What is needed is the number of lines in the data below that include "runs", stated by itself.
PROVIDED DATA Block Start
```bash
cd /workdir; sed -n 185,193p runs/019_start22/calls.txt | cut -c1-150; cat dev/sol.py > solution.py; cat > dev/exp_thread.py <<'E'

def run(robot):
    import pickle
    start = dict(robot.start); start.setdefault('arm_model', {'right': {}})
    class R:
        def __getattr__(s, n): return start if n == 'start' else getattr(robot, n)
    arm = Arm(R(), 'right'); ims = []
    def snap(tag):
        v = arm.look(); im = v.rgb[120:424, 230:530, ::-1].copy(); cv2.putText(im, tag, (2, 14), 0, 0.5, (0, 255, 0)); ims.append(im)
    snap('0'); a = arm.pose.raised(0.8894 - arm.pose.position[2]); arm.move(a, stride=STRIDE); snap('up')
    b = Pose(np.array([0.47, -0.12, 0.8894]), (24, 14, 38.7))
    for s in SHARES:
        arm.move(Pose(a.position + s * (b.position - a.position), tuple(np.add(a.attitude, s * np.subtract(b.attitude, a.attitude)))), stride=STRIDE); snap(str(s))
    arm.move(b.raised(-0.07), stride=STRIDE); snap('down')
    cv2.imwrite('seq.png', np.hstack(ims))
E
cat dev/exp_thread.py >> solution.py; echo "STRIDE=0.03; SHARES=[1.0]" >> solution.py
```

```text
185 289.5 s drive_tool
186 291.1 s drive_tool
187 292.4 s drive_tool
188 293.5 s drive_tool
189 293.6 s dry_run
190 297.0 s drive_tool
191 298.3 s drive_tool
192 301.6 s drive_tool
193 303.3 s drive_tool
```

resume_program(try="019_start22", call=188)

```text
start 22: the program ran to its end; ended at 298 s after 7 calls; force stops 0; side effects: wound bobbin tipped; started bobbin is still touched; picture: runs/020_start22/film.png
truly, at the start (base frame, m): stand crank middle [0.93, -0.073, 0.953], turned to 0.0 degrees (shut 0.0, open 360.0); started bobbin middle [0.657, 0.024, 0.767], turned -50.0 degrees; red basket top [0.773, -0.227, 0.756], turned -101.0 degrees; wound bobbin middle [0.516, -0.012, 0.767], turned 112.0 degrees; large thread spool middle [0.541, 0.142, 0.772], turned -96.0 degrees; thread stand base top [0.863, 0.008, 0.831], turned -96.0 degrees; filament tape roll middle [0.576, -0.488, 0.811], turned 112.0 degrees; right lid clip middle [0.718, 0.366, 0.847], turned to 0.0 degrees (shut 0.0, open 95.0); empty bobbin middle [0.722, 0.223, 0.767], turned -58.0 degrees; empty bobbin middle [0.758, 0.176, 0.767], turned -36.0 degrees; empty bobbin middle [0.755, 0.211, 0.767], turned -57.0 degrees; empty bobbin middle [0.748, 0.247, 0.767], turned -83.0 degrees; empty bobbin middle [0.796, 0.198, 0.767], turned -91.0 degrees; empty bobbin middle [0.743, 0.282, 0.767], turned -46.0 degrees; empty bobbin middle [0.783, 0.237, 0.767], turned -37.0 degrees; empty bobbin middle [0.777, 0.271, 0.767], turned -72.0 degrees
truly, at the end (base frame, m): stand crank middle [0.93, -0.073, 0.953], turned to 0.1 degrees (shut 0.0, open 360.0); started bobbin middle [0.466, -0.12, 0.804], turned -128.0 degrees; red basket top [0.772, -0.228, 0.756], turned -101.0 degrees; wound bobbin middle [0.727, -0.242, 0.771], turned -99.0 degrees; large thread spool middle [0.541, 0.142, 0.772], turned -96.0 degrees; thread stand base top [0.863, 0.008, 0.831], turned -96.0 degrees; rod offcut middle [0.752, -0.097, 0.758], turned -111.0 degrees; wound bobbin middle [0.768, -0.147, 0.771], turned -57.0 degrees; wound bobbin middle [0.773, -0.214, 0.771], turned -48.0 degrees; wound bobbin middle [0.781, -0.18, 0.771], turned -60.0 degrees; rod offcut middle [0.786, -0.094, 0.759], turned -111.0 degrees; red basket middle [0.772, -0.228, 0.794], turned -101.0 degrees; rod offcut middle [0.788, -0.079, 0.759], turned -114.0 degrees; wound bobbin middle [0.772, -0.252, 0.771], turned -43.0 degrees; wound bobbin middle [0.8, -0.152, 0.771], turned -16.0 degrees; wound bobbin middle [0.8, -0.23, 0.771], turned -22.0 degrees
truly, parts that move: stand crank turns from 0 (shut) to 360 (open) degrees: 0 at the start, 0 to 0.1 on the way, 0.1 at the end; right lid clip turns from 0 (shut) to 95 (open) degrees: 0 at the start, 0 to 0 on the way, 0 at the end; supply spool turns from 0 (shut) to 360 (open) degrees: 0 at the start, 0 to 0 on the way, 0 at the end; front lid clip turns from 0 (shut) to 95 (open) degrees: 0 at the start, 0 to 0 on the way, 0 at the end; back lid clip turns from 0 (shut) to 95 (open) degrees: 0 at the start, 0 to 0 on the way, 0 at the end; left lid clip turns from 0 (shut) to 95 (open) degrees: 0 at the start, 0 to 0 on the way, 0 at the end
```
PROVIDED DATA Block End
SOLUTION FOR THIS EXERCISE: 2